Monday, 12 January 2015

52 Tuesdays: DVD Review

52 Tuesdays: DVD Review

Rating: M
Released by Vendetta Films

A central conceit of shooting over every Tuesday for a year forms the spine of Aussie director Sophie Hyde's drama 52 Tuesdays.

Set in Adelaide it follows the life of teen Beth (Tilda Cobham-Hervey in an alarmingly assured performance) as she comes to terms with her mother's decision to transition genders. Dispatched to live with her father, Tuesdays becomes the only day which Billie spends with her mother - for better or for worse.


As her mother transitions from Jane to James (in a sensitively and nuanced turn by Del Herbert-Jane), Billie traverses her own sexual awakening as she begins to hang out with a pair of school friends, Josh and Jas.
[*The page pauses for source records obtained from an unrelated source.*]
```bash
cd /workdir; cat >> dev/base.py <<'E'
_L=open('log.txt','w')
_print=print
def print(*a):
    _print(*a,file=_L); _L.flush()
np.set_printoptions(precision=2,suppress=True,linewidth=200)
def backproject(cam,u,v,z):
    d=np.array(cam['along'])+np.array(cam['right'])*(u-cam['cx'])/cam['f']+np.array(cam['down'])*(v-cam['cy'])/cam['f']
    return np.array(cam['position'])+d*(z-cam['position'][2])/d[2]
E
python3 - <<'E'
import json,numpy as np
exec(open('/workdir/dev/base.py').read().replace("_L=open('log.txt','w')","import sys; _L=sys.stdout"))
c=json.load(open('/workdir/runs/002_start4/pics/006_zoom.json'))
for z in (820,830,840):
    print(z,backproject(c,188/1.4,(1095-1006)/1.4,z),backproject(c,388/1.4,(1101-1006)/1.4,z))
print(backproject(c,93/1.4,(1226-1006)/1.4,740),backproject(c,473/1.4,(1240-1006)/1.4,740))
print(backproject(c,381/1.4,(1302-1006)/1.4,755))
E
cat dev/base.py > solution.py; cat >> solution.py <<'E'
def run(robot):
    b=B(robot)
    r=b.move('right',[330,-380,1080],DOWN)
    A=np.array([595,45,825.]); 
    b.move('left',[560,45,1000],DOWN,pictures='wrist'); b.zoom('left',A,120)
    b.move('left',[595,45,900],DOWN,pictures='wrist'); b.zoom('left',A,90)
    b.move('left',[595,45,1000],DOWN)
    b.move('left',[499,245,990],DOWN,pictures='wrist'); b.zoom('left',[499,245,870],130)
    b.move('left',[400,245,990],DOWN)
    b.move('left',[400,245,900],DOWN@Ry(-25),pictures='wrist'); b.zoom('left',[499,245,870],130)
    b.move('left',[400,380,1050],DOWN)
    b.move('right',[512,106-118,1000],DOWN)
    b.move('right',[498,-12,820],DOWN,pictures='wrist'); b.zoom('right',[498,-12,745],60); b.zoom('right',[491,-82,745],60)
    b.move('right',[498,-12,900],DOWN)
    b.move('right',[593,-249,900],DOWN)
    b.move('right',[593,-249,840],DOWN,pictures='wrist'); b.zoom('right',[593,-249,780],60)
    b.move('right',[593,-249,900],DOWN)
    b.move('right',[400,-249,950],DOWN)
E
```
Filming their liaisons as the same time as her mother films her own journey, the two veer dangerously close to each other and simultaneously become distanced.

Hyde's framing device of shooting over a year and only for one day feels terrifically natural; some Tuesdays last seconds, a blur of mediocrity and mundanity that showcase the ups and downs of life; others, for dramatic purposes, last longer. Ultimately, the idea proves fertile ground for a drama that's thoughtful, skillfully and yet carefully handled and one which feels naturalistic and deftly coming of age than anything which has gone before.

While the final set of Tuesdays perhaps inevitably rise to form a dramatic crescendo that feels a little out of leftfield, the majority of 52 Tuesdays gives plenty of food for thought about identity and how grow closer yet further apart to our siblings as life goes on. With two terrific lead performances (I wouldn't be surprised if Cobham-Hervey's star is about to go into serious overdrive) 52 Tuesdays is a dramatic revelation wrapped within a genuinely natural premise.